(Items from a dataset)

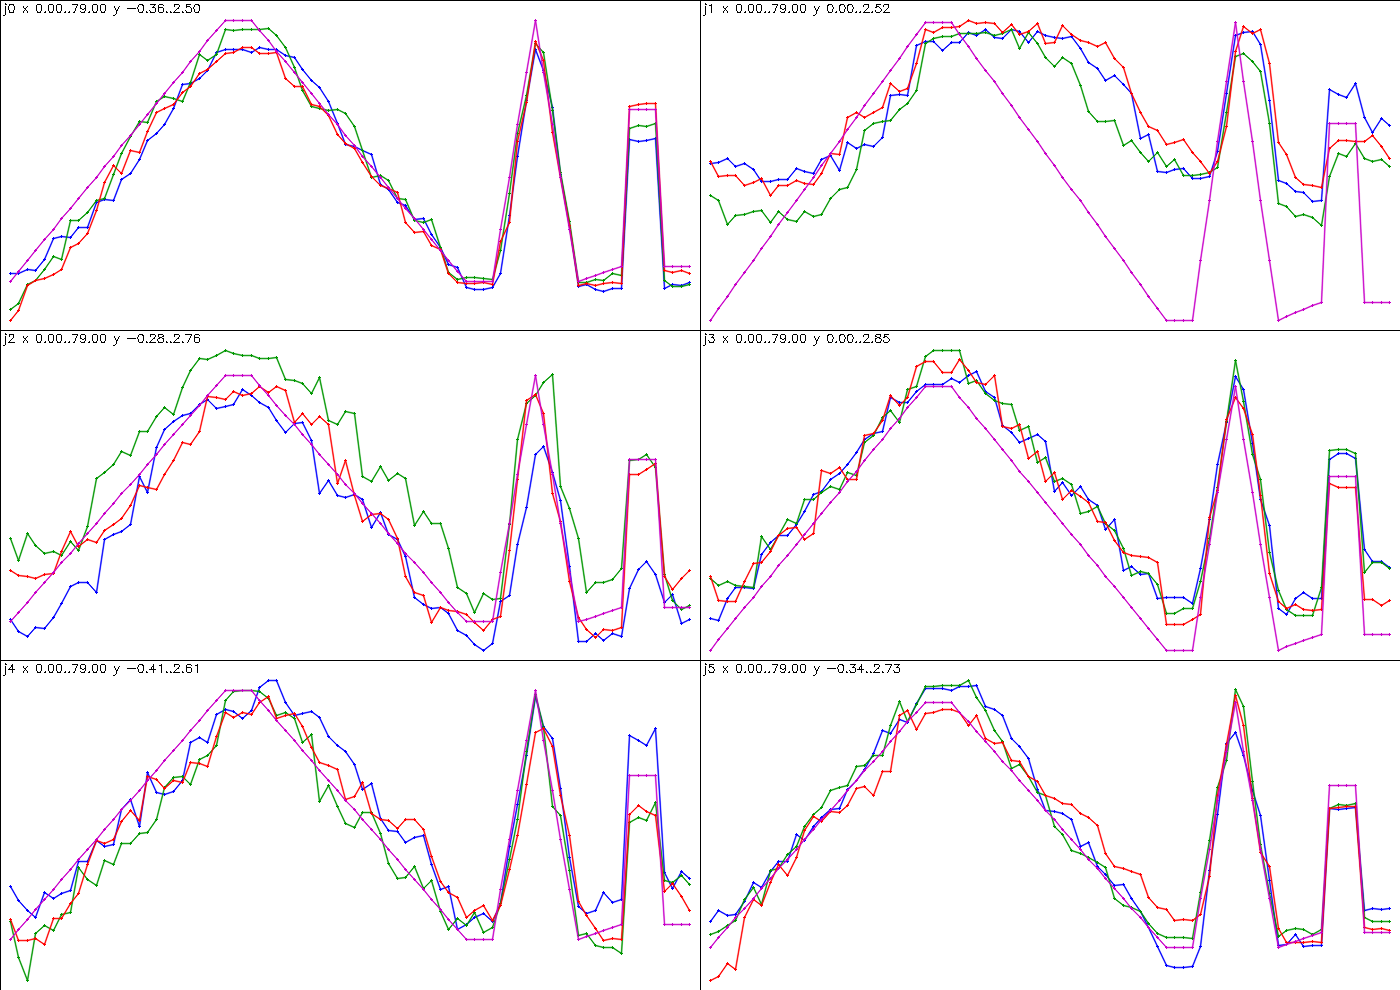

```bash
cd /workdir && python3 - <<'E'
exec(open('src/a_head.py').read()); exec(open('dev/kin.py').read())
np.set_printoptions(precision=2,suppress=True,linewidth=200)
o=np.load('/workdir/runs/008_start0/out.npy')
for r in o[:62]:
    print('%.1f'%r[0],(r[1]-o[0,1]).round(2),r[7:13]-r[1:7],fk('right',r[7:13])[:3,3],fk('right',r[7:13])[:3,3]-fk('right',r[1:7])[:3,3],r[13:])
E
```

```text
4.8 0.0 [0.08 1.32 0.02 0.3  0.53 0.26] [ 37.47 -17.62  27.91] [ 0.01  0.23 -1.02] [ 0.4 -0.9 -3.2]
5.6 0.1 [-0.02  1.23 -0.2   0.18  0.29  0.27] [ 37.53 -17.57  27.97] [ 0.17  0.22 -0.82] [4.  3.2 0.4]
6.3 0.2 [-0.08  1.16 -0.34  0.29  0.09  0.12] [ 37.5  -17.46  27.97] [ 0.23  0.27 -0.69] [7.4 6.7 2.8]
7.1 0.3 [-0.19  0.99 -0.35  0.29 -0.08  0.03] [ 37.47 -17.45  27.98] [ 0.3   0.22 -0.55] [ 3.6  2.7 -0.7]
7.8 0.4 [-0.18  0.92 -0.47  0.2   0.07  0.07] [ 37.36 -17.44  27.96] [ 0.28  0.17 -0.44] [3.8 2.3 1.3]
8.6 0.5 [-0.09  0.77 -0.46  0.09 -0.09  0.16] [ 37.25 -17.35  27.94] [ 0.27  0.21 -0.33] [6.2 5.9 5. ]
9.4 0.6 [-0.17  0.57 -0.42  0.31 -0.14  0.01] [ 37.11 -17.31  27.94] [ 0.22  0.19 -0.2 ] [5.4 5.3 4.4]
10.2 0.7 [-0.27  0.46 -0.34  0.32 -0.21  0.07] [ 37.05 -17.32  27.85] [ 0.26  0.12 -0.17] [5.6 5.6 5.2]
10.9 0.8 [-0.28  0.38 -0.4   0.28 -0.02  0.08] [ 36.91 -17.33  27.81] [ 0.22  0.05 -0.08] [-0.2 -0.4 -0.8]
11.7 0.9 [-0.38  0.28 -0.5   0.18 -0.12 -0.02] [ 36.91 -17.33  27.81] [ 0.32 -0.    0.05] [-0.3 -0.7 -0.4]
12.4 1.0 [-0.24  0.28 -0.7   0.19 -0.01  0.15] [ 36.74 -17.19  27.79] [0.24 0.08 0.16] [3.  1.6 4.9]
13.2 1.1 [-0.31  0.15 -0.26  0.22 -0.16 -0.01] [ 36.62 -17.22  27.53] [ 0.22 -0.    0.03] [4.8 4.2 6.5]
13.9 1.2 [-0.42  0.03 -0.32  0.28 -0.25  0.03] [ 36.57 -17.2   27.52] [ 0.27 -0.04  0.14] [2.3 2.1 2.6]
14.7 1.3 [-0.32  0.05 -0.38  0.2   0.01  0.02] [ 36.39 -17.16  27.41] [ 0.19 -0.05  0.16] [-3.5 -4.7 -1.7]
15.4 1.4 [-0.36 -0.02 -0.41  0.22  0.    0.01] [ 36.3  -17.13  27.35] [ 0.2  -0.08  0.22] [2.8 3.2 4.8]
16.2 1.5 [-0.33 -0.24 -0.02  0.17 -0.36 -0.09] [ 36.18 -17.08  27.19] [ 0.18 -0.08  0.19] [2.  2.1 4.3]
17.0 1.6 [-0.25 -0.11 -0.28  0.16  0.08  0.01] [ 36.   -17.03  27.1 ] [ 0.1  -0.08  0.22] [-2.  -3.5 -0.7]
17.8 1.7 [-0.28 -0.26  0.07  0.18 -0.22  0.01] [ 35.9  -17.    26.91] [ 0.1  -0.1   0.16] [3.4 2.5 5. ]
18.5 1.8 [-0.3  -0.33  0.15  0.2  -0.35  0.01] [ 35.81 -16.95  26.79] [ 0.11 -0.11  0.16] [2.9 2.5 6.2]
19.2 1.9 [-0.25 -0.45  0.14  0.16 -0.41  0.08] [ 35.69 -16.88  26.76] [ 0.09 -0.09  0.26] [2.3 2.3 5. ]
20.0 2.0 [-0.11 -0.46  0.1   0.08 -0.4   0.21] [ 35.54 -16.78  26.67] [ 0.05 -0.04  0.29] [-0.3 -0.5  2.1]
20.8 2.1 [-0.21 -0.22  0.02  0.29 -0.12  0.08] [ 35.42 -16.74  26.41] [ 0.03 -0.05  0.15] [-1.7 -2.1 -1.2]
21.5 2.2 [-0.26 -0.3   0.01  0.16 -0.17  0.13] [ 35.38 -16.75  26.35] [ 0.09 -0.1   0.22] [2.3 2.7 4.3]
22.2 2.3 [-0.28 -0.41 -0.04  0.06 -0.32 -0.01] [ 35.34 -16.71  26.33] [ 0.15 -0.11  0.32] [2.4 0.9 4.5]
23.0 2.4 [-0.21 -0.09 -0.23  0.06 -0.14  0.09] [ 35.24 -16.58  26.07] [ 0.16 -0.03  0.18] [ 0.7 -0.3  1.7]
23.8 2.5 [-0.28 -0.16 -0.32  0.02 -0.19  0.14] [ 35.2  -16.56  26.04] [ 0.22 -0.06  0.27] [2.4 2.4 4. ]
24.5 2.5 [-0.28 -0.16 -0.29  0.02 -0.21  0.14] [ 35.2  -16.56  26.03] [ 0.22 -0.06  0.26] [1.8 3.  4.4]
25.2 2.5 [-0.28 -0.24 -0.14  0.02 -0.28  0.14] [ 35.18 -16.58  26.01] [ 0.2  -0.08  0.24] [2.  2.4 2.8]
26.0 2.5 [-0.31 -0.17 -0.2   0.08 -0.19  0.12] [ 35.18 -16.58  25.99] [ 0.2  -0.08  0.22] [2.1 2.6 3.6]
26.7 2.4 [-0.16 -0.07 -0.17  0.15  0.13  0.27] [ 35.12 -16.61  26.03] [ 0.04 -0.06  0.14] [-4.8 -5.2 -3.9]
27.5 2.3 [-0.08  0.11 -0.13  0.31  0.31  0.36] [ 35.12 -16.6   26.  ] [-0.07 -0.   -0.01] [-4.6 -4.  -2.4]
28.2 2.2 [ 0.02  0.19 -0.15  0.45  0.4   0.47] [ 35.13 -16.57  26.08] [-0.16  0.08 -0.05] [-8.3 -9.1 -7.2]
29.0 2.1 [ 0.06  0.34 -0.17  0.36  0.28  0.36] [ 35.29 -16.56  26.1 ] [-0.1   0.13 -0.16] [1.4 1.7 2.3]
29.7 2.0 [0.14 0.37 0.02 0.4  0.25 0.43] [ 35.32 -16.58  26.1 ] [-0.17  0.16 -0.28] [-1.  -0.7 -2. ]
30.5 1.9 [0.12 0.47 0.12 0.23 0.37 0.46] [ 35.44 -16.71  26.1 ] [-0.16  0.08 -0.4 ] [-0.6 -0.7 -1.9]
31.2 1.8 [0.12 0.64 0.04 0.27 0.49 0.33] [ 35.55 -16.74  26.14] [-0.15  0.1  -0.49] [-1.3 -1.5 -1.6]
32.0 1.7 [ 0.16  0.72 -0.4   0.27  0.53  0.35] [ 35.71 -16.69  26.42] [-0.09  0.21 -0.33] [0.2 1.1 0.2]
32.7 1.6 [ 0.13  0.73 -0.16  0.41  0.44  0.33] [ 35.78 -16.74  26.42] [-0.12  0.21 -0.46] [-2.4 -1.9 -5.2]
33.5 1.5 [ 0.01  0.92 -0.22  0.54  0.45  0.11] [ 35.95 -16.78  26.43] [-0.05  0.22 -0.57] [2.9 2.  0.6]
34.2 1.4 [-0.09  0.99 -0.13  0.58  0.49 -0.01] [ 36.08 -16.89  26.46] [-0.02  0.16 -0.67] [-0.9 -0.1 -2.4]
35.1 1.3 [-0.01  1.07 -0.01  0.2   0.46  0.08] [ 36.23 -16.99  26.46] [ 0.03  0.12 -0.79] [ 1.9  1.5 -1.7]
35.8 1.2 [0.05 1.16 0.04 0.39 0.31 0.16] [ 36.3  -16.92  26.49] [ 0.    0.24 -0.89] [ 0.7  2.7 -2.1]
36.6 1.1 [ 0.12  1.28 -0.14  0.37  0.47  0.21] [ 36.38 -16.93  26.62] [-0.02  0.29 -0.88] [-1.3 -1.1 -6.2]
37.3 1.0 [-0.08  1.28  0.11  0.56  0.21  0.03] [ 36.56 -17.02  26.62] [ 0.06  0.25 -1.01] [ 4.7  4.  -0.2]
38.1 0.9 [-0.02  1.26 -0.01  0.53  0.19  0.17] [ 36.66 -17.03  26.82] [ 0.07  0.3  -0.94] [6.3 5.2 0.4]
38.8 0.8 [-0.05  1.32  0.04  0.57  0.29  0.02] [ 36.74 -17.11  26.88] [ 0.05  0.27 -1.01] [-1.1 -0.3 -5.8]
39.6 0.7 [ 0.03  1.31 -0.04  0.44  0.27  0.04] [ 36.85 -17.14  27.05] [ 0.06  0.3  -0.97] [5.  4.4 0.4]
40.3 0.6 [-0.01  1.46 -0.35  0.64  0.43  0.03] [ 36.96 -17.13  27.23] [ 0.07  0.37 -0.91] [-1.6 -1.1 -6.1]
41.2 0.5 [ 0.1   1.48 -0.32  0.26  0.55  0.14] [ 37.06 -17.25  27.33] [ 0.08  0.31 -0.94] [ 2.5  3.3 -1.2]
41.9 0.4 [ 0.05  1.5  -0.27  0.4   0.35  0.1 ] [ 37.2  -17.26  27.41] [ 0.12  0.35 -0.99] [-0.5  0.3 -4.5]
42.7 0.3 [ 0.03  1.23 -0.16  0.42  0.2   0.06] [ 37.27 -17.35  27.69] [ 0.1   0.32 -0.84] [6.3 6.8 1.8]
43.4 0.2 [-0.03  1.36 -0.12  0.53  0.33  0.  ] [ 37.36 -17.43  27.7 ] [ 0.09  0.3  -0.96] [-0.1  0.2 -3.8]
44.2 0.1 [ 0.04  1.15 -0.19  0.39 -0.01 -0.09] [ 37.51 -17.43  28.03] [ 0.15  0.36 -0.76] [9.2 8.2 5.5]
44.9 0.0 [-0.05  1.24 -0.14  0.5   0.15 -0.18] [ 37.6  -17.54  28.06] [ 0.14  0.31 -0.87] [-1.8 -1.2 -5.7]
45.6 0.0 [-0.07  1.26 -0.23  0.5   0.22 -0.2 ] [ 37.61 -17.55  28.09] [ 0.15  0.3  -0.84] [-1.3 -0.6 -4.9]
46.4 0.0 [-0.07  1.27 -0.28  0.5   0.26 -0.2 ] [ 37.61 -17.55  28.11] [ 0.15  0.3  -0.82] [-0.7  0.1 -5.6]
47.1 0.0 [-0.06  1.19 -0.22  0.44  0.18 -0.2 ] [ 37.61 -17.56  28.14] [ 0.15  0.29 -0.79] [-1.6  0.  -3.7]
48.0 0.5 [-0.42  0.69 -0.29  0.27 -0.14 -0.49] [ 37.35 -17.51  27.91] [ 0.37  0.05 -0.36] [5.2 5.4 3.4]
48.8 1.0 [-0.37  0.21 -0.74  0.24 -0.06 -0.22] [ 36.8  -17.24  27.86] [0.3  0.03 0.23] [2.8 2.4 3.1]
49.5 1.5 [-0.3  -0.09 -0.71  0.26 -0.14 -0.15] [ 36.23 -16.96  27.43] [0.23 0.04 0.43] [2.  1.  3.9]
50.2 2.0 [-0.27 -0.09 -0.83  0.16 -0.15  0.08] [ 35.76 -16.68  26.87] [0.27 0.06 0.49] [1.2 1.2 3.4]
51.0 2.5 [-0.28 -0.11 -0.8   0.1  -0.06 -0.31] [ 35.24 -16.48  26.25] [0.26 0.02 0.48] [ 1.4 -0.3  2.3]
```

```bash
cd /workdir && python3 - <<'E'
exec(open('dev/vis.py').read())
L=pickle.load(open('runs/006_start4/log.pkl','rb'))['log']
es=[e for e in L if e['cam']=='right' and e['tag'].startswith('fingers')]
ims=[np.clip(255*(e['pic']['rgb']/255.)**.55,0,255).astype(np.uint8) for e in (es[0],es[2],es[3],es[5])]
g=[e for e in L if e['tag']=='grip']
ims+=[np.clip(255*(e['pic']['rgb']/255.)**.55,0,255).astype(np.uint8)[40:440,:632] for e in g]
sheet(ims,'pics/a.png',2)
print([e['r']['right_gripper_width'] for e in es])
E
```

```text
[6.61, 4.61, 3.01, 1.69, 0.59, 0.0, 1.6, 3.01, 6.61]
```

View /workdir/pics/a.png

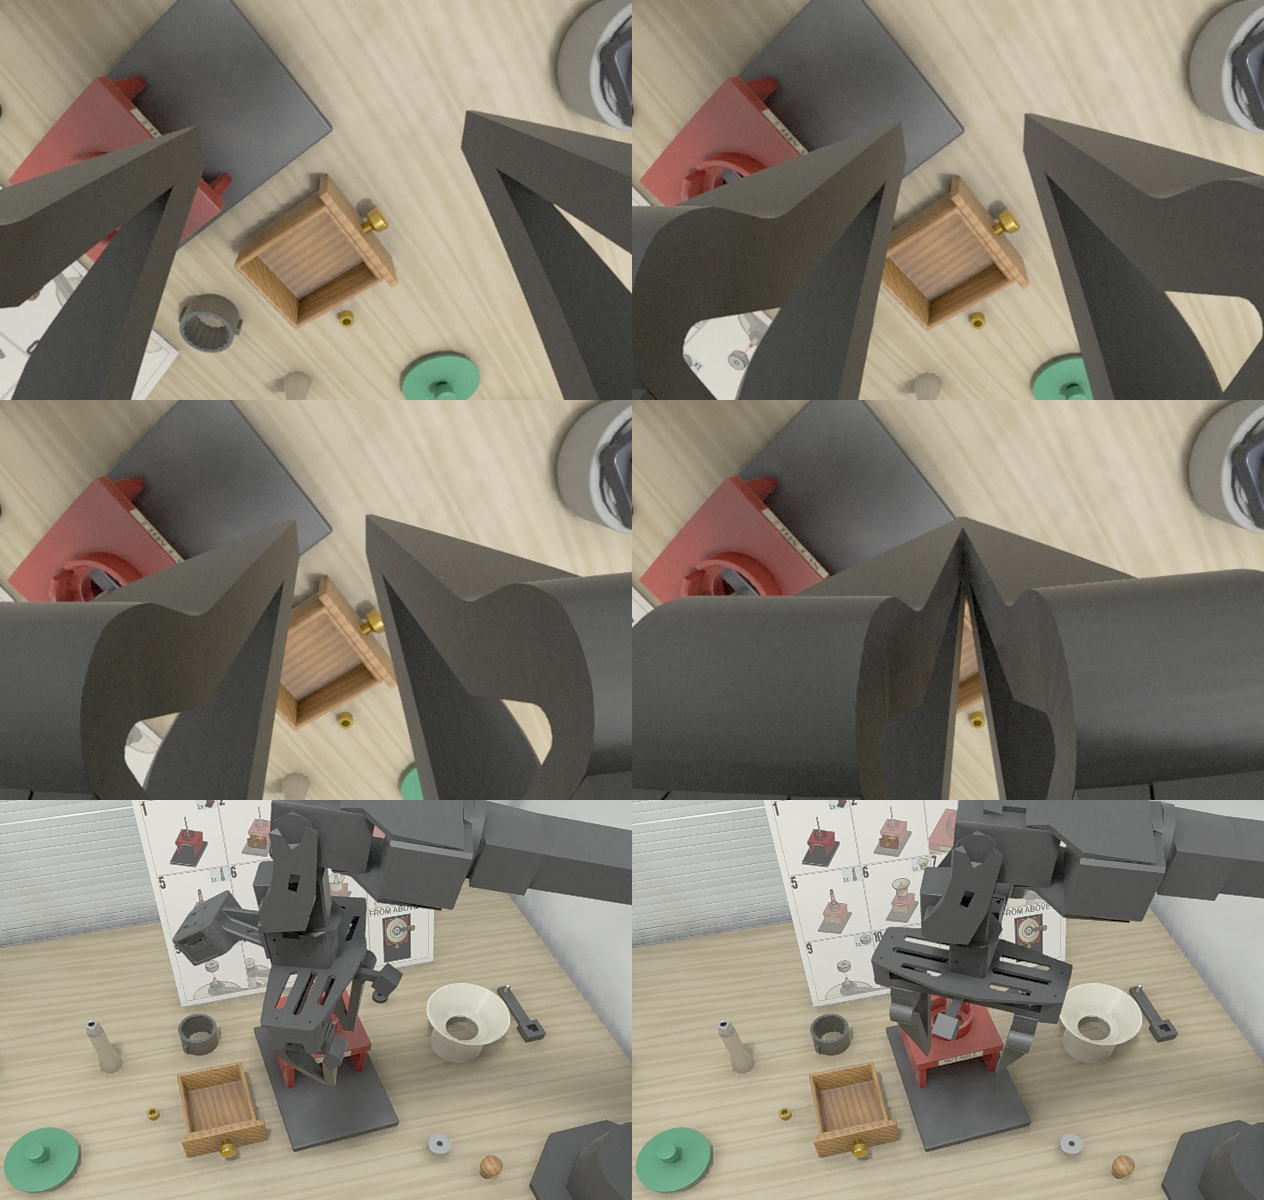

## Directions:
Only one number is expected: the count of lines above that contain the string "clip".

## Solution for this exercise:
2